What Determines Who Is At Fault For An Accident?

At the time of a trial, assignment by the court of liability indicates who will be held legally responsible for an accident. After listening to all the arguments, a judge decides who, among all that were party to a given accident, was least careful. A judge listens to all parties and declares who appears to have displayed the largest level of carelessness.

Can victims be declared at fault?

Understand that the victim belongs on the list of those individuals that were party to the accidental occurrence that somehow harmed one or more individuals. In a courtroom, the judge’s ears will be attuned to responses from any victim. Was the injured person (the victim) at a spot where he or she should not have been, at the time of the accidental occurrence?

Was the injured person at a location where he or she should have expected eventual involvement in a potentially harmful happening? If that proves to be the case, then the victim’s actions have cancelled out any other person’s duty to be careful to a person at risk. Hence, those same adults should feel relieved of their duty to aid (to show a duty of care towards) the injured victim.

Was the injured person especially careless during the moments that led up to the accident? If that proves to be the case, then the victim should expect to get a smaller reward. The victim’s compensation diminishes a bit in those cases where one or more victims have exhibited a decided amount of carelessness, thus causing an accident to be more apt to happen.
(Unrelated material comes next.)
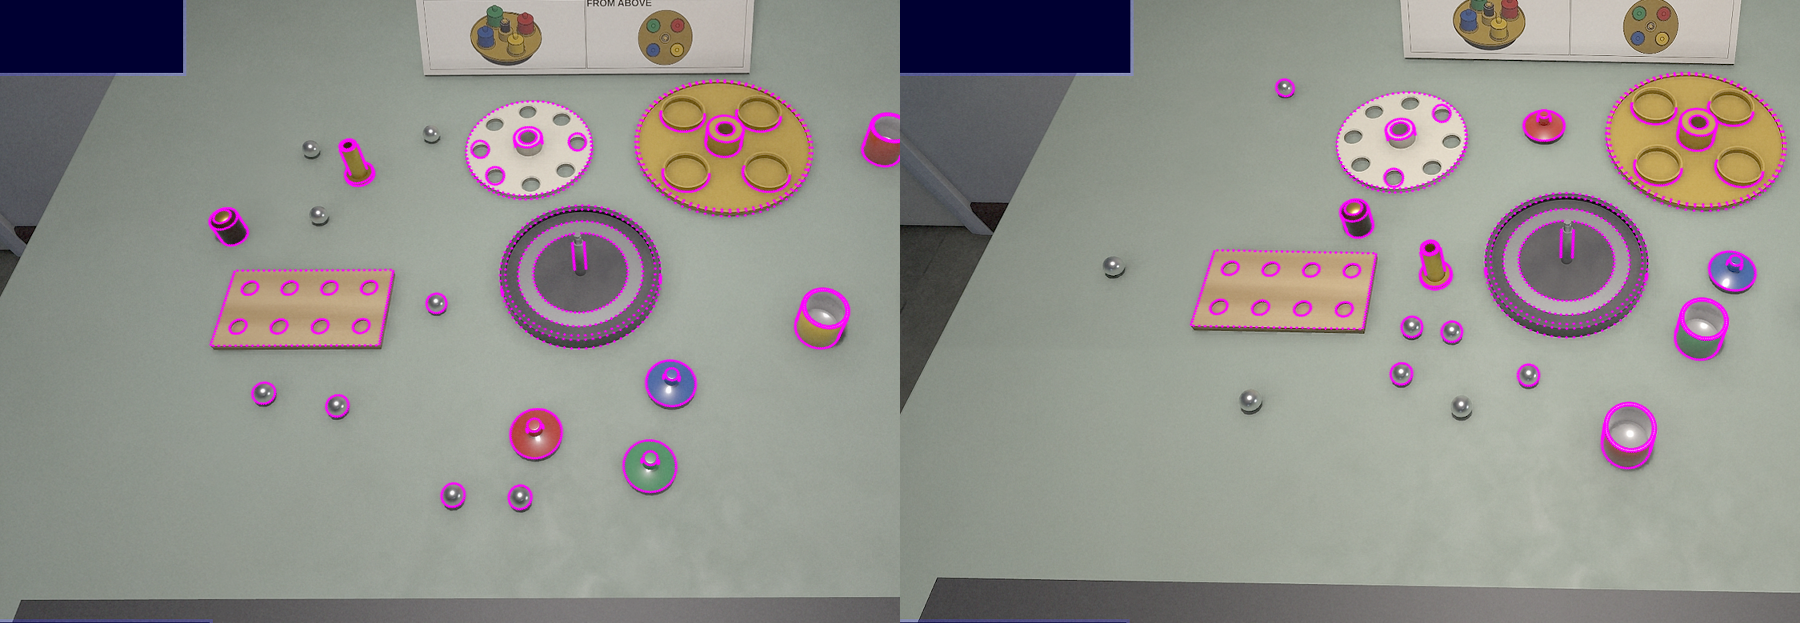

Who else could be held liable in the eyes of the law?

In what activity was the victim involved at the time of the accident? Was he or she taking part in a work-related activity? If someone gets injured while working, the boss of that injured person may be partly liable.

Where did the victim get injured? Was it at a spot where other accidents have happened? Had someone in charge of that same spot been cautioned to take the proper action? Had that word of caution been ignored? In that case, the owner of that one small piece of property might be held liable for the victim’s injuries. Yet if that same piece of property happens to be guarded or supervised, then the guard or supervisor might be held responsible.

Was there some device or tool in the victim’s hands at the time of the accident? If so, maybe that same object possessed a known defect. Whenever a defective product causes someone that uses it to be harmed, at least two different people can be held liable.

One is the person that made or directed manufacturer of that same object. The other person is anyone that bought the defective product from the maker/manufacturer and then sold it to a buyer. The buyer, of course, would be the unfortunate user/victim. Irrespective of how the accident took place, it is important to schedule an appointment with an injury lawyer in Brantford to file for compensation.